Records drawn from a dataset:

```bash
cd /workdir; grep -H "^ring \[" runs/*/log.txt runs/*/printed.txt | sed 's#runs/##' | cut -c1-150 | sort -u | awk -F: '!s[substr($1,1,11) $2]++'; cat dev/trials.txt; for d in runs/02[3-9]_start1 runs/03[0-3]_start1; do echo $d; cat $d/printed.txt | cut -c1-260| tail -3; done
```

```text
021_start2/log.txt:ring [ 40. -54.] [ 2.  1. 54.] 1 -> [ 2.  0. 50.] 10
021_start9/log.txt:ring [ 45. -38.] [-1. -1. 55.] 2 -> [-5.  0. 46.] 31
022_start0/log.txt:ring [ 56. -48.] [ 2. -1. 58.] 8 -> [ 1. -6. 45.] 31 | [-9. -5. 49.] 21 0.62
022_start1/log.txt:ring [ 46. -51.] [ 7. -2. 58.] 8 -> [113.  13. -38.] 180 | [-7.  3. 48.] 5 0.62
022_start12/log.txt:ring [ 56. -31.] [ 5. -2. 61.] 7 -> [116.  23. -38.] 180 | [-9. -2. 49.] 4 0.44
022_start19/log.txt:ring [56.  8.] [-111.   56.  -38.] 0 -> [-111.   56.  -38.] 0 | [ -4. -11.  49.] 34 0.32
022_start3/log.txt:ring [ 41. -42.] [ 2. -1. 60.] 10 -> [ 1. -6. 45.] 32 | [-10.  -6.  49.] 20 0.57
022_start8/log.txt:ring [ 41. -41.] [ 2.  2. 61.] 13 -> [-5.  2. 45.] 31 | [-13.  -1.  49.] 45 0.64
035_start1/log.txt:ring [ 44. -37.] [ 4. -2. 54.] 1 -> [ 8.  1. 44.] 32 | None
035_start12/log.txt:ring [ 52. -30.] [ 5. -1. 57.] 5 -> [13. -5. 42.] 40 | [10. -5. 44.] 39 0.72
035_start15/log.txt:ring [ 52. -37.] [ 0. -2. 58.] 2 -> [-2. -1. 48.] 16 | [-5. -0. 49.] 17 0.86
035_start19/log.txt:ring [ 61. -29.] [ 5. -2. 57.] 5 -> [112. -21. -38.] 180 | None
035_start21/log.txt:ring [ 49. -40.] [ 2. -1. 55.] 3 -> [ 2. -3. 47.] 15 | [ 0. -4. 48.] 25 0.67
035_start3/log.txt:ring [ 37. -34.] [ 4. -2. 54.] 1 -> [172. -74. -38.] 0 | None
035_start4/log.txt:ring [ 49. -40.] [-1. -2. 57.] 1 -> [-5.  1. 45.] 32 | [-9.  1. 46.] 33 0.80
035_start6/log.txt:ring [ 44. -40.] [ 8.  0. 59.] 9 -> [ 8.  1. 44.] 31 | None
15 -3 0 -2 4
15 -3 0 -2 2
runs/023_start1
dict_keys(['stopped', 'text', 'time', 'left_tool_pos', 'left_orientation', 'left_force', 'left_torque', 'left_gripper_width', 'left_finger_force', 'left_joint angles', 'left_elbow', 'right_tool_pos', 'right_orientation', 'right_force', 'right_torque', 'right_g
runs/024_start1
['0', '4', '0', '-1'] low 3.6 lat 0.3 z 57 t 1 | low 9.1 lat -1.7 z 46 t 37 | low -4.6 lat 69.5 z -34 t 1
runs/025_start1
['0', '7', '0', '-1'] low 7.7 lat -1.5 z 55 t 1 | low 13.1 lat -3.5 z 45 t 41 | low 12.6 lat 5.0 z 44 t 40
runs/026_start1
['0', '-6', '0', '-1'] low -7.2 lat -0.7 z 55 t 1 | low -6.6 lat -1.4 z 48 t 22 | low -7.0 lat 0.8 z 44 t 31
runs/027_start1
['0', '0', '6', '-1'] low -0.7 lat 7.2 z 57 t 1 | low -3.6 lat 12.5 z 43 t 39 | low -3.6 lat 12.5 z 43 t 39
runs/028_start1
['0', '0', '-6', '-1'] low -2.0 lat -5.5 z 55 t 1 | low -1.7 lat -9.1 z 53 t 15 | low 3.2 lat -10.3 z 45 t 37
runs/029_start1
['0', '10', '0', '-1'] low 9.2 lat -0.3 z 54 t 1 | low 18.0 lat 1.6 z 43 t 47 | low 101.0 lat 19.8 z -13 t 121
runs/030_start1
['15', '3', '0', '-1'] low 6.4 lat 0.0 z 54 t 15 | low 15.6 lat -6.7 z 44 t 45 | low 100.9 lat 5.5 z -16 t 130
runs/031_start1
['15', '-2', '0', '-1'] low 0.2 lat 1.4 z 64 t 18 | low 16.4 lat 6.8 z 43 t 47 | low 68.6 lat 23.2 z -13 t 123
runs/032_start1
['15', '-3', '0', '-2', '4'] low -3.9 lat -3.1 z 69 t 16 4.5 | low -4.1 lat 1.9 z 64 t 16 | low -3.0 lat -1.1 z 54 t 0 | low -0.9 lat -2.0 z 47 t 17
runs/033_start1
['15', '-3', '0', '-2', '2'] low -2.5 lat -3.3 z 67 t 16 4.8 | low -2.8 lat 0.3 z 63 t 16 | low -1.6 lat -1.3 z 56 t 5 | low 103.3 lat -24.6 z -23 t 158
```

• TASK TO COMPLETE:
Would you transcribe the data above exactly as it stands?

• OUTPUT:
```bash
cd /workdir; grep -H "^ring \[" runs/*/log.txt runs/*/printed.txt | sed 's#runs/##' | cut -c1-150 | sort -u | awk -F: '!s[substr($1,1,11) $2]++'; cat dev/trials.txt; for d in runs/02[3-9]_start1 runs/03[0-3]_start1; do echo $d; cat $d/printed.txt | cut -c1-260| tail -3; done
```

```text
021_start2/log.txt:ring [ 40. -54.] [ 2.  1. 54.] 1 -> [ 2.  0. 50.] 10
021_start9/log.txt:ring [ 45. -38.] [-1. -1. 55.] 2 -> [-5.  0. 46.] 31
022_start0/log.txt:ring [ 56. -48.] [ 2. -1. 58.] 8 -> [ 1. -6. 45.] 31 | [-9. -5. 49.] 21 0.62
022_start1/log.txt:ring [ 46. -51.] [ 7. -2. 58.] 8 -> [113.  13. -38.] 180 | [-7.  3. 48.] 5 0.62
022_start12/log.txt:ring [ 56. -31.] [ 5. -2. 61.] 7 -> [116.  23. -38.] 180 | [-9. -2. 49.] 4 0.44
022_start19/log.txt:ring [56.  8.] [-111.   56.  -38.] 0 -> [-111.   56.  -38.] 0 | [ -4. -11.  49.] 34 0.32
022_start3/log.txt:ring [ 41. -42.] [ 2. -1. 60.] 10 -> [ 1. -6. 45.] 32 | [-10.  -6.  49.] 20 0.57
022_start8/log.txt:ring [ 41. -41.] [ 2.  2. 61.] 13 -> [-5.  2. 45.] 31 | [-13.  -1.  49.] 45 0.64
035_start1/log.txt:ring [ 44. -37.] [ 4. -2. 54.] 1 -> [ 8.  1. 44.] 32 | None
035_start12/log.txt:ring [ 52. -30.] [ 5. -1. 57.] 5 -> [13. -5. 42.] 40 | [10. -5. 44.] 39 0.72
035_start15/log.txt:ring [ 52. -37.] [ 0. -2. 58.] 2 -> [-2. -1. 48.] 16 | [-5. -0. 49.] 17 0.86
035_start19/log.txt:ring [ 61. -29.] [ 5. -2. 57.] 5 -> [112. -21. -38.] 180 | None
035_start21/log.txt:ring [ 49. -40.] [ 2. -1. 55.] 3 -> [ 2. -3. 47.] 15 | [ 0. -4. 48.] 25 0.67
035_start3/log.txt:ring [ 37. -34.] [ 4. -2. 54.] 1 -> [172. -74. -38.] 0 | None
035_start4/log.txt:ring [ 49. -40.] [-1. -2. 57.] 1 -> [-5.  1. 45.] 32 | [-9.  1. 46.] 33 0.80
035_start6/log.txt:ring [ 44. -40.] [ 8.  0. 59.] 9 -> [ 8.  1. 44.] 31 | None
15 -3 0 -2 4
15 -3 0 -2 2
runs/023_start1
dict_keys(['stopped', 'text', 'time', 'left_tool_pos', 'left_orientation', 'left_force', 'left_torque', 'left_gripper_width', 'left_finger_force', 'left_joint angles', 'left_elbow', 'right_tool_pos', 'right_orientation', 'right_force', 'right_torque', 'right_g
runs/024_start1
['0', '4', '0', '-1'] low 3.6 lat 0.3 z 57 t 1 | low 9.1 lat -1.7 z 46 t 37 | low -4.6 lat 69.5 z -34 t 1
runs/025_start1
['0', '7', '0', '-1'] low 7.7 lat -1.5 z 55 t 1 | low 13.1 lat -3.5 z 45 t 41 | low 12.6 lat 5.0 z 44 t 40
runs/026_start1
['0', '-6', '0', '-1'] low -7.2 lat -0.7 z 55 t 1 | low -6.6 lat -1.4 z 48 t 22 | low -7.0 lat 0.8 z 44 t 31
runs/027_start1
['0', '0', '6', '-1'] low -0.7 lat 7.2 z 57 t 1 | low -3.6 lat 12.5 z 43 t 39 | low -3.6 lat 12.5 z 43 t 39
runs/028_start1
['0', '0', '-6', '-1'] low -2.0 lat -5.5 z 55 t 1 | low -1.7 lat -9.1 z 53 t 15 | low 3.2 lat -10.3 z 45 t 37
runs/029_start1
['0', '10', '0', '-1'] low 9.2 lat -0.3 z 54 t 1 | low 18.0 lat 1.6 z 43 t 47 | low 101.0 lat 19.8 z -13 t 121
runs/030_start1
['15', '3', '0', '-1'] low 6.4 lat 0.0 z 54 t 15 | low 15.6 lat -6.7 z 44 t 45 | low 100.9 lat 5.5 z -16 t 130
runs/031_start1
['15', '-2', '0', '-1'] low 0.2 lat 1.4 z 64 t 18 | low 16.4 lat 6.8 z 43 t 47 | low 68.6 lat 23.2 z -13 t 123
runs/032_start1
['15', '-3', '0', '-2', '4'] low -3.9 lat -3.1 z 69 t 16 4.5 | low -4.1 lat 1.9 z 64 t 16 | low -3.0 lat -1.1 z 54 t 0 | low -0.9 lat -2.0 z 47 t 17
runs/033_start1
['15', '-3', '0', '-2', '2'] low -2.5 lat -3.3 z 67 t 16 4.8 | low -2.8 lat 0.3 z 63 t 16 | low -1.6 lat -1.3 z 56 t 5 | low 103.3 lat -24.6 z -23 t 158
```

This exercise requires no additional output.